“I praise you because I am fearfully and wonderfully made;
your works are wonderful, I know that full well.”
Hey y’all. I’m so thankful that you’re here reading this right now. This week we are going to talk about Psalm 139:14.
To be honest, I could take this verse and talk about it for hours. There are SO many ways to interpret it, but I’m going to start with the most basic. Loving yourself.
Okay. I know loving yourself is so hard. Society is full of these “perfect” women with a size 0 waist, perfect skin, and flawless hair. But not everyone looks like that, in fact, the majority of women don’t. But that DOES NOT mean you aren’t beautiful. You are; you are God’s miraculous creation.
Like most people, I struggle with self deprecation. I pick out any little
“flaw” and bash myself over the tiny things. I’ll be vulnerable and list a few examples :))
•i bash myself over small pimples
•i hate my laugh
•i hate Hate HATE my teeth
•i hate being alone so the second i am, i jump to the stupid conclusion that i’m hated
•i hate my hair
•i’m too pale
•my nose is too big
•my voice sounds like a child
•i’m awful at math
•i feel like i always disappoint my parents
The list could go on and on. Truth be told, I hate myself. And I shouldn’t. Because I am fearfully and wonderfully made. But I neglect to realize this. I think social media is one of the reasons why I hate myself so much. I get dressed up and feel so cute when I get together with my friends, but the second I receive the pictures we took, I begin to pick out every flaw. Then I beginning editing them. Now, photo-shop, or “editing” can be harmless at first. Brightening eyes, cropping photos, and applying a filter can be harmless. But my editing is not harmless.
Firstly, I put the image into an editing app where I ALWAYS smooth my face, even if there is not anything wrong. Then I brighten my eyes, whiten my teeth, and sometimes I make my nose smaller. Next, I put the image into ANOTHER app and repeat the process until I look as artificial as possible. It’s in those moments where I bash myself for editing the picture so excessively, and sometimes I start all over.
If you’re confused, i’ll just let you know that I am too. Why do i feel like i have to change myself so much? that’s a good question.
It all goes back to the fact that I don’t recognize that I’m fearfully and wonderfully made.
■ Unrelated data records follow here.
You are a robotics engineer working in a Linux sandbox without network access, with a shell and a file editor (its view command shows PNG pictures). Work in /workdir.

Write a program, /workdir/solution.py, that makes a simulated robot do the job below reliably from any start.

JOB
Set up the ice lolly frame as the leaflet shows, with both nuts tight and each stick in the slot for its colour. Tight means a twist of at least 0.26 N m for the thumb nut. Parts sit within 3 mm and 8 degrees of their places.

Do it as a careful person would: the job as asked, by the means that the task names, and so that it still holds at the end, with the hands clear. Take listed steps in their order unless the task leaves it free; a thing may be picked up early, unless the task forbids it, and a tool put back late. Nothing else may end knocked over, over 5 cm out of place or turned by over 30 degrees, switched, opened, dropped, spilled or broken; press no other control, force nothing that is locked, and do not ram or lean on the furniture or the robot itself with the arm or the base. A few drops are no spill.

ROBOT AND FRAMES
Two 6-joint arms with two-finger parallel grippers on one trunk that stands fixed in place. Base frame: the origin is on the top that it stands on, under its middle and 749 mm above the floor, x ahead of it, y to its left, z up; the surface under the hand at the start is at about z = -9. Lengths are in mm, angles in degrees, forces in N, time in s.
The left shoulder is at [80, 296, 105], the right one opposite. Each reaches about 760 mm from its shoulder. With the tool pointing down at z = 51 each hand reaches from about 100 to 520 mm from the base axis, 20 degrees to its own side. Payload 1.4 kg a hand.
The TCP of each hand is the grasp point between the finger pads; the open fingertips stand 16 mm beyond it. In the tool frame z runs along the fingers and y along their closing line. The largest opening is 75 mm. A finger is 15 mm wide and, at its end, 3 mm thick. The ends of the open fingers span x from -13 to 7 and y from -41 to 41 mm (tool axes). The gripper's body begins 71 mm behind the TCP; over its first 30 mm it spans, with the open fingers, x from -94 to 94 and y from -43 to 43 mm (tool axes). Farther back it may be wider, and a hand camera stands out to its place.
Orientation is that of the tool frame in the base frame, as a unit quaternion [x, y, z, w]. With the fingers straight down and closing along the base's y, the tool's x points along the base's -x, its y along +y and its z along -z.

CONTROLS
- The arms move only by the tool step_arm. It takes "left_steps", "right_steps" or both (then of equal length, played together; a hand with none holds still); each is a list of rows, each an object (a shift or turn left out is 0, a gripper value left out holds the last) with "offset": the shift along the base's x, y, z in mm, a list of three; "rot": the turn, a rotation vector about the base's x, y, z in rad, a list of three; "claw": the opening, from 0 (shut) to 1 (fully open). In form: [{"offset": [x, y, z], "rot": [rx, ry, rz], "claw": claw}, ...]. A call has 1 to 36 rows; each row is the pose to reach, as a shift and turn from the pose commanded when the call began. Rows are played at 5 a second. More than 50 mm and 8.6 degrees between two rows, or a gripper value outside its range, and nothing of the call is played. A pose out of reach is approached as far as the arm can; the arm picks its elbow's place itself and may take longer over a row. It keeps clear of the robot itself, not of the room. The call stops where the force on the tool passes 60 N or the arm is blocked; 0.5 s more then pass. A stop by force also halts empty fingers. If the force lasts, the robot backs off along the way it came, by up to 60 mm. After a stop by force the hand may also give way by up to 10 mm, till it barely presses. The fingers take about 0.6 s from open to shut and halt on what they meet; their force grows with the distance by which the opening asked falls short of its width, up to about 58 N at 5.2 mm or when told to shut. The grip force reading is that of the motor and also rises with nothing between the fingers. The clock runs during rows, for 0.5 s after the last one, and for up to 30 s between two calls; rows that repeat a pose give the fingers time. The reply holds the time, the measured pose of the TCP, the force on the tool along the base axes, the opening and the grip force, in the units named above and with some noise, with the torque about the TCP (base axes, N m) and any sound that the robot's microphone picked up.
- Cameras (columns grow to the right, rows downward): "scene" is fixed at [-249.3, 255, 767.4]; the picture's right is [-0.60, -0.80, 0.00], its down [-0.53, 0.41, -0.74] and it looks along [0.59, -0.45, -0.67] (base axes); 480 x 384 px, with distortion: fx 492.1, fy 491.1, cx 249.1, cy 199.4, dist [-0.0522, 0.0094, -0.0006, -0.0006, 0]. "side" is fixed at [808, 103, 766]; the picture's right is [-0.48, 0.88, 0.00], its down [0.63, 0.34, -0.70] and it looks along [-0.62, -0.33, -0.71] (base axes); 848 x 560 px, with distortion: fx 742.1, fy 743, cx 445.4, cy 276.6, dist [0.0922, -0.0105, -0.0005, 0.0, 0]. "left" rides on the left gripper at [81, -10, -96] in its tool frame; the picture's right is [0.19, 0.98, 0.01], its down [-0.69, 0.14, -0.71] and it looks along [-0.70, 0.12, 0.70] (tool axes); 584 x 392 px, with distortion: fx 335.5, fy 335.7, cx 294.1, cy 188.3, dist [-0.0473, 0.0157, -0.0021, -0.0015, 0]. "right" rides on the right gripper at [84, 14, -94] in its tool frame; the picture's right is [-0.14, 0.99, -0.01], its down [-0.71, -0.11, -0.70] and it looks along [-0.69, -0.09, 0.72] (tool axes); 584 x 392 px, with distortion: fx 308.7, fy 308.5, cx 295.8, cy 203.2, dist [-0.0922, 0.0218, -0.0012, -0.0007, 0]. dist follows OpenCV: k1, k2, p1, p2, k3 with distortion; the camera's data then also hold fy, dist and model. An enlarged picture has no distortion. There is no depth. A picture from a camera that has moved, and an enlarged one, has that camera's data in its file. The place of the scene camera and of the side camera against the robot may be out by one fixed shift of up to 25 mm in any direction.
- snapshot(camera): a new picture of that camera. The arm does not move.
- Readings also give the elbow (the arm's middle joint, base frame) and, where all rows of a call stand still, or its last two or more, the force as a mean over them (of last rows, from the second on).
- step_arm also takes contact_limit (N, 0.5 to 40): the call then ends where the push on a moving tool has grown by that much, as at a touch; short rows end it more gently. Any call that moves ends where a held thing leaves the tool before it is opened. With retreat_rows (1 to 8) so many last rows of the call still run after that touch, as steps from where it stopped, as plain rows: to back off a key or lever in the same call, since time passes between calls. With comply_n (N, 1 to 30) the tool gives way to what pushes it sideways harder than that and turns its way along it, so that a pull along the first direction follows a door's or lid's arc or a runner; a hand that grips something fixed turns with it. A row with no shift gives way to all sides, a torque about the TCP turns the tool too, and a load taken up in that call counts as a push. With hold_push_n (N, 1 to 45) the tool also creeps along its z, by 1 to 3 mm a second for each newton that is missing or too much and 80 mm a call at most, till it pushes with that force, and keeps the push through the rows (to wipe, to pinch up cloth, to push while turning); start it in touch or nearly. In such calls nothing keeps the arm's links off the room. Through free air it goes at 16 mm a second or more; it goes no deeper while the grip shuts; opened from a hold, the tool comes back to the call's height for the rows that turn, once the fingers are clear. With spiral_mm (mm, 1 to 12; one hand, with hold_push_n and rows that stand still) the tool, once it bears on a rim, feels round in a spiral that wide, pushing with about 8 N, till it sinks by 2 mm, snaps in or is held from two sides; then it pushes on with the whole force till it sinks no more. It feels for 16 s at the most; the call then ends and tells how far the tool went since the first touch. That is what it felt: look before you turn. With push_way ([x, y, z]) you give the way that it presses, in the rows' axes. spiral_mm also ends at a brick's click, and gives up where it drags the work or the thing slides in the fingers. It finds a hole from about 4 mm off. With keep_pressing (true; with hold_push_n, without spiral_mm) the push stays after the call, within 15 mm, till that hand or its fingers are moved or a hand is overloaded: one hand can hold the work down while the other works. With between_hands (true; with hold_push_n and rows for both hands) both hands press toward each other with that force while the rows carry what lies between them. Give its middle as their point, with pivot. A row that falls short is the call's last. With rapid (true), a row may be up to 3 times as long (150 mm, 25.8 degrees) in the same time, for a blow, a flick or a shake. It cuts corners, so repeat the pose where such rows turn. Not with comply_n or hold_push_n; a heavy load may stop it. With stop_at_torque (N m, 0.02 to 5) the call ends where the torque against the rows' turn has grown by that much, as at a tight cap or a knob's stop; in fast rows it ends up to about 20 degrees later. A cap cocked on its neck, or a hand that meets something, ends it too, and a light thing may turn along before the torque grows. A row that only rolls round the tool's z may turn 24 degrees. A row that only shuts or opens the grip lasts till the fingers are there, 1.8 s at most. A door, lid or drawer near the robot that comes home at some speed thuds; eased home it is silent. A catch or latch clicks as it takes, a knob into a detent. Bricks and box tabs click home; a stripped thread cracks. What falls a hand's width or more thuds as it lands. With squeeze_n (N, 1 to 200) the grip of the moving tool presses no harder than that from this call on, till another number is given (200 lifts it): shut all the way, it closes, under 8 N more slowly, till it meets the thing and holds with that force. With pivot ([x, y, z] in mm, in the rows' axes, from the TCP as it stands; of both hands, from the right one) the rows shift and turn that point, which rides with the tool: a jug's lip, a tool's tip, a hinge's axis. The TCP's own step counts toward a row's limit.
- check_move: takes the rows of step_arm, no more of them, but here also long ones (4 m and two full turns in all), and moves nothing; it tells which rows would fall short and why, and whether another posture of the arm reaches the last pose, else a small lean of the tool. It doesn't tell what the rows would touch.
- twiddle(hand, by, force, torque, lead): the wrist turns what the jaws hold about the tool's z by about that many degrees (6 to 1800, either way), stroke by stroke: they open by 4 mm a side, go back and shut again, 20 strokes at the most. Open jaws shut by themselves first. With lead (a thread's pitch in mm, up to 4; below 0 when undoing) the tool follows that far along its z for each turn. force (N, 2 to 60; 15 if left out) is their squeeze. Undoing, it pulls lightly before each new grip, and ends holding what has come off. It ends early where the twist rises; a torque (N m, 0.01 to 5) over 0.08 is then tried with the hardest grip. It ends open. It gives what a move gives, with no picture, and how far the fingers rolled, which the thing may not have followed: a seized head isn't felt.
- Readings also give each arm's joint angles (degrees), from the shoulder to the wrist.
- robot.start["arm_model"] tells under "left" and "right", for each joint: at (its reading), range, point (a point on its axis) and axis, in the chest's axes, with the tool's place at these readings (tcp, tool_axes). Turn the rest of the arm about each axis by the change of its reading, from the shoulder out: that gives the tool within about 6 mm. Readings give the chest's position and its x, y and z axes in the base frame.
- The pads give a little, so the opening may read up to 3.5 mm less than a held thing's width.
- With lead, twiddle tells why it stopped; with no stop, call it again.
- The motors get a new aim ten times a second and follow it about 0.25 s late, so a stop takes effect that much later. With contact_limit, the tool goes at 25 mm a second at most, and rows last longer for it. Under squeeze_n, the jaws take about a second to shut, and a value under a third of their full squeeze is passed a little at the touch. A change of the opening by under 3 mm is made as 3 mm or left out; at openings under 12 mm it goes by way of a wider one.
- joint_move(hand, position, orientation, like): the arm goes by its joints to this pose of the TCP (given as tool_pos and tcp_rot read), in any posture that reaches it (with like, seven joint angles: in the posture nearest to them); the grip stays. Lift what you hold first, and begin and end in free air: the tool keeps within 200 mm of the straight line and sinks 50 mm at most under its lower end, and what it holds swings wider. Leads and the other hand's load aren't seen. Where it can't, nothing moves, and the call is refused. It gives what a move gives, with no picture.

The truth is, so many girls these days feel the same way i do. I’m so blessed that it isn’t worse for me. And i feel like girls need a break. There are SO MANY confinements that girls feel like they have to fit into in order to be considered “beautiful.” Society wants plastic barbies.
But God didn’t create us to look like plastic. Plastic is man made, not fearfully and wonderfully made.
So my challenge for myself and for y’all this week is to recognize your beauty. Ignore society’s standards. Look in the mirror and compliment yourself. Make a list of the things you love about yourself. Here’s mine:
Though my list about what I love is a lot shorter than the things I hate, I’m happy with it, and I’m learning to love myself more and more every day!
God loves the messy, broken, and shameful list of what we hate. But He loves the strong, powerful, amazing list of what we love more.
You are beautiful. You are Fearfully and Wonderfully made. Remember it always!